Le Rocher des Ath Ameur

أقبوز   Akbouze

Les pérégrinations hebdomadaires avec mon défunt père étaient devenues un rendez-vous que je n’aurais jamais raté pour tout l’or du monde. Mon père, que Dieu l’ait en sa sainte miséricorde, le savait mais n’en faisait guère cas. Il avait l’art de faire d’une simple promenade un vrai cours d’Histoire quand ce n’était pas une histoire à suspense[i] ; un succulent gâteau dont la cerise n’était autre qu’une leçon de morale qui participait, telle une motte en pisé, à la construction d’un édifice. Ma personne.

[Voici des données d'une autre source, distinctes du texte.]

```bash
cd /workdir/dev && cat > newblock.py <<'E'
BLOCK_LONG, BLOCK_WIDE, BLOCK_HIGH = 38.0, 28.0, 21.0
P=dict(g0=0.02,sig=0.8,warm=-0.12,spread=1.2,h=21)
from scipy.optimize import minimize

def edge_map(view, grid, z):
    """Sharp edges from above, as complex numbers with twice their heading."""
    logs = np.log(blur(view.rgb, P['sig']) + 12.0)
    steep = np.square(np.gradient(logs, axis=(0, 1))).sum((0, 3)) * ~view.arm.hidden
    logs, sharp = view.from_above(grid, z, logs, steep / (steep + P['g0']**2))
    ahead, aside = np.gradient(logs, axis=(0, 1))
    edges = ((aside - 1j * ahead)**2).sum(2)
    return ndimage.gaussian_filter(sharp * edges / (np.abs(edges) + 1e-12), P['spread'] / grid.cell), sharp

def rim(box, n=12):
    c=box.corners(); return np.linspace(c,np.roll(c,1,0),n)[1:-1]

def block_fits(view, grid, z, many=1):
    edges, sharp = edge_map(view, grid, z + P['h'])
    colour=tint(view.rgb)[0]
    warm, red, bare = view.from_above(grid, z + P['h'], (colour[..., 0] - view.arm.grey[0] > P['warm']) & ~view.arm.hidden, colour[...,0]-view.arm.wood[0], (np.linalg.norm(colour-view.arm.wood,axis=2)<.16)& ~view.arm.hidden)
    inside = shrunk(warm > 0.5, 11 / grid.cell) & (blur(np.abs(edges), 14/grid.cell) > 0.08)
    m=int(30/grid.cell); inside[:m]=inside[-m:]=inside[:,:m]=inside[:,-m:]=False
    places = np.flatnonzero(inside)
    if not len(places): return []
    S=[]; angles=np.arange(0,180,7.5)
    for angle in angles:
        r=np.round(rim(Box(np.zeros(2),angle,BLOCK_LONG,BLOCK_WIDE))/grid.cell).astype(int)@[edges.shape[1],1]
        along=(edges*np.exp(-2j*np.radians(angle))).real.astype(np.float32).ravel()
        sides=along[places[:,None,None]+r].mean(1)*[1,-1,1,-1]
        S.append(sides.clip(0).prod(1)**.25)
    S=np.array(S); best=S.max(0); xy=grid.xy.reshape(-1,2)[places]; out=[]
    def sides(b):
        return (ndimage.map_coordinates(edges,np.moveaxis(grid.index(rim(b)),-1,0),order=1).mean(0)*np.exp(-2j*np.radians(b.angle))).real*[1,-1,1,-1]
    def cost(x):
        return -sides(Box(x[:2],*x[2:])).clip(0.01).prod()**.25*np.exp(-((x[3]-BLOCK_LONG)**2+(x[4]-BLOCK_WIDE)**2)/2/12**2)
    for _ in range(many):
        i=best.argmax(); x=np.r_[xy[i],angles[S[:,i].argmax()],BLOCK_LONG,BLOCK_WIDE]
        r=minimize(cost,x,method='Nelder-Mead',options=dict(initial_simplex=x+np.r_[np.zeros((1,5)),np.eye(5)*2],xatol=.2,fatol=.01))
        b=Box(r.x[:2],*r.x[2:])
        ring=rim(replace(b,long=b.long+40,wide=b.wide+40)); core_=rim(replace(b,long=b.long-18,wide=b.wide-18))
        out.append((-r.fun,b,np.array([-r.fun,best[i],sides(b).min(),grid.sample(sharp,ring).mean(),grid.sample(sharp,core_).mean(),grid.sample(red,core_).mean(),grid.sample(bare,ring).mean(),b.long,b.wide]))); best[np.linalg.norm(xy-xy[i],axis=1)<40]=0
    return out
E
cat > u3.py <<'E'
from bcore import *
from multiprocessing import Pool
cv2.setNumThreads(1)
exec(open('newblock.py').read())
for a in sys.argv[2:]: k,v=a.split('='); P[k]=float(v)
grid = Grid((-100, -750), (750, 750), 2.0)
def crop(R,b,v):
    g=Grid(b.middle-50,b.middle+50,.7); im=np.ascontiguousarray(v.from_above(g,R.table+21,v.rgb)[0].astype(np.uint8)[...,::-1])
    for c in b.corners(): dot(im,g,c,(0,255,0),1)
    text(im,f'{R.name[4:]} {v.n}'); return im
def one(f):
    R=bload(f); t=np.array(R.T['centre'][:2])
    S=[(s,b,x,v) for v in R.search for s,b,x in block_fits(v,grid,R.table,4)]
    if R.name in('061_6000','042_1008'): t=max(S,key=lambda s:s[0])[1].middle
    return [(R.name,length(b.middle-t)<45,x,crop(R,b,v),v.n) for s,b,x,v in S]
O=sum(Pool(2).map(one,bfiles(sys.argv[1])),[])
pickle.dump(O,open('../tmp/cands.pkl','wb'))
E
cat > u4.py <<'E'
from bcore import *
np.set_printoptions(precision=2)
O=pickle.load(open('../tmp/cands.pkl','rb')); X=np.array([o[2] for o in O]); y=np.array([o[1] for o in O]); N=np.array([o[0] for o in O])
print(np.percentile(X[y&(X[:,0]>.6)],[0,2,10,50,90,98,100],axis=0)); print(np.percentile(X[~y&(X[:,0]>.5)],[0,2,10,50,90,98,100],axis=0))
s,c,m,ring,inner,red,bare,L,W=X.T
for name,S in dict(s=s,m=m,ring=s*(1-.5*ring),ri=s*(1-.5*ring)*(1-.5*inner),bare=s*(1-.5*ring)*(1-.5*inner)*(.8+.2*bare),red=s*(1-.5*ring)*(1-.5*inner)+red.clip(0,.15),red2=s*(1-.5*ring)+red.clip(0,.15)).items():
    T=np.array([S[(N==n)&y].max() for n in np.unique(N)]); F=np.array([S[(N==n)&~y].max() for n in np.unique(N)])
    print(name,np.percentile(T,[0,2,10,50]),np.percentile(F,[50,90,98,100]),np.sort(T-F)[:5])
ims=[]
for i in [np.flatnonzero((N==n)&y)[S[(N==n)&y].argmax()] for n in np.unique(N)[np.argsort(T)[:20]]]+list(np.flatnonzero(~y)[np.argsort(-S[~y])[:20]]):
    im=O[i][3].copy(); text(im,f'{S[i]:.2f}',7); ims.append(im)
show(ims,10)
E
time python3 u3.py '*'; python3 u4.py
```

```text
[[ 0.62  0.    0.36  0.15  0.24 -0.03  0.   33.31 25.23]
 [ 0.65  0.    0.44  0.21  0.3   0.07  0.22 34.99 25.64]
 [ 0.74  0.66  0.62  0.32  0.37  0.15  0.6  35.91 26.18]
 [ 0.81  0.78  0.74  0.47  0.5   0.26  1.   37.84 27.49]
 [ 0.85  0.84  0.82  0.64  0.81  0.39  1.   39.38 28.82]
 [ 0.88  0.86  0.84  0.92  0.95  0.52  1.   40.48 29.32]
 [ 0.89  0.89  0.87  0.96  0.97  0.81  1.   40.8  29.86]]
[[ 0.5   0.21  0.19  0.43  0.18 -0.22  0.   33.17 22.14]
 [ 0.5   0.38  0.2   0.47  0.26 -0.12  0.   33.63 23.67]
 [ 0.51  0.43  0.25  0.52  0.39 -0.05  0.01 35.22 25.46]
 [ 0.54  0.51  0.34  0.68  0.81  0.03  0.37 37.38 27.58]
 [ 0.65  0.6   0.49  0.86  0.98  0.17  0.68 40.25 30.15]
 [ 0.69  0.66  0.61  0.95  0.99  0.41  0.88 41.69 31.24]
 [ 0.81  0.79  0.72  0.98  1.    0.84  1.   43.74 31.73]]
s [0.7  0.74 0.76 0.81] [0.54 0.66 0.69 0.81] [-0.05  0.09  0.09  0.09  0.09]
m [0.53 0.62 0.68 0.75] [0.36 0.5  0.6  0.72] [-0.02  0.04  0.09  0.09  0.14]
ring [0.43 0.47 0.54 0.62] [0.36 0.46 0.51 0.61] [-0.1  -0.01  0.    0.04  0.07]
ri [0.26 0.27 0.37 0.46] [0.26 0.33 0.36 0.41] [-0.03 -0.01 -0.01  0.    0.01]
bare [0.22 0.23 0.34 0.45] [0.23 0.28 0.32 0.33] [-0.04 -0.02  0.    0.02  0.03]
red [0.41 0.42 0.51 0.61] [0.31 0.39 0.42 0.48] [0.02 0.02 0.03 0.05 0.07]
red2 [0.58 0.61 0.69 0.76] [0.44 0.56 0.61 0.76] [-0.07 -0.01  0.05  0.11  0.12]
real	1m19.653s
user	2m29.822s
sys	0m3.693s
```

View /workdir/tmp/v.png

Un jour, alors que nous traversions la petite bourgade de Tafoughalt, chef lieu des Béni Znassen, nous bifurquâmes à droite et escaladâmes une petite éminence, vers ce qui devait être un mur d’enceinte en piètre état. J’avais appris avec mon regretté père à ne pas poser de questions avant que de constater, et de visu, ce pour quoi nous avions été là. Nous entrâmes donc à l’intérieur par une porte cochère toute rouillée qui datait de Mathusalem. L’endroit ressemblait plus à un champ en jachère qu’à un cimetière. Eh oui, il s’agit du cimetière chrétien ou de ce qu’il en restait car l’Etat français avait, quelques années après l’Indépendance du Maroc, exhumé et transporté les restes des colons enterrés sur une  terre qui n’était plus la leur, vers la mère-patrie ; mais là n’est pas notre sujet. Pour revenir à notre découverte, j’avais vite fait de saisir qu’il ne s’agissait pas d’un cimetière musulman pour cause des croix de fer comme celles incrustées dans le marbre qui avaient, je ne sais par quel miracle, échappé aux maraudeurs et aux profanateurs de tombes. Sur les quelques sépultures restantes, j’arrivais à épeler quelques noms à peine visibles et surtout le mot Pax, que mon père me traduisit comme étant le mot paix en français et Salam en Arabe.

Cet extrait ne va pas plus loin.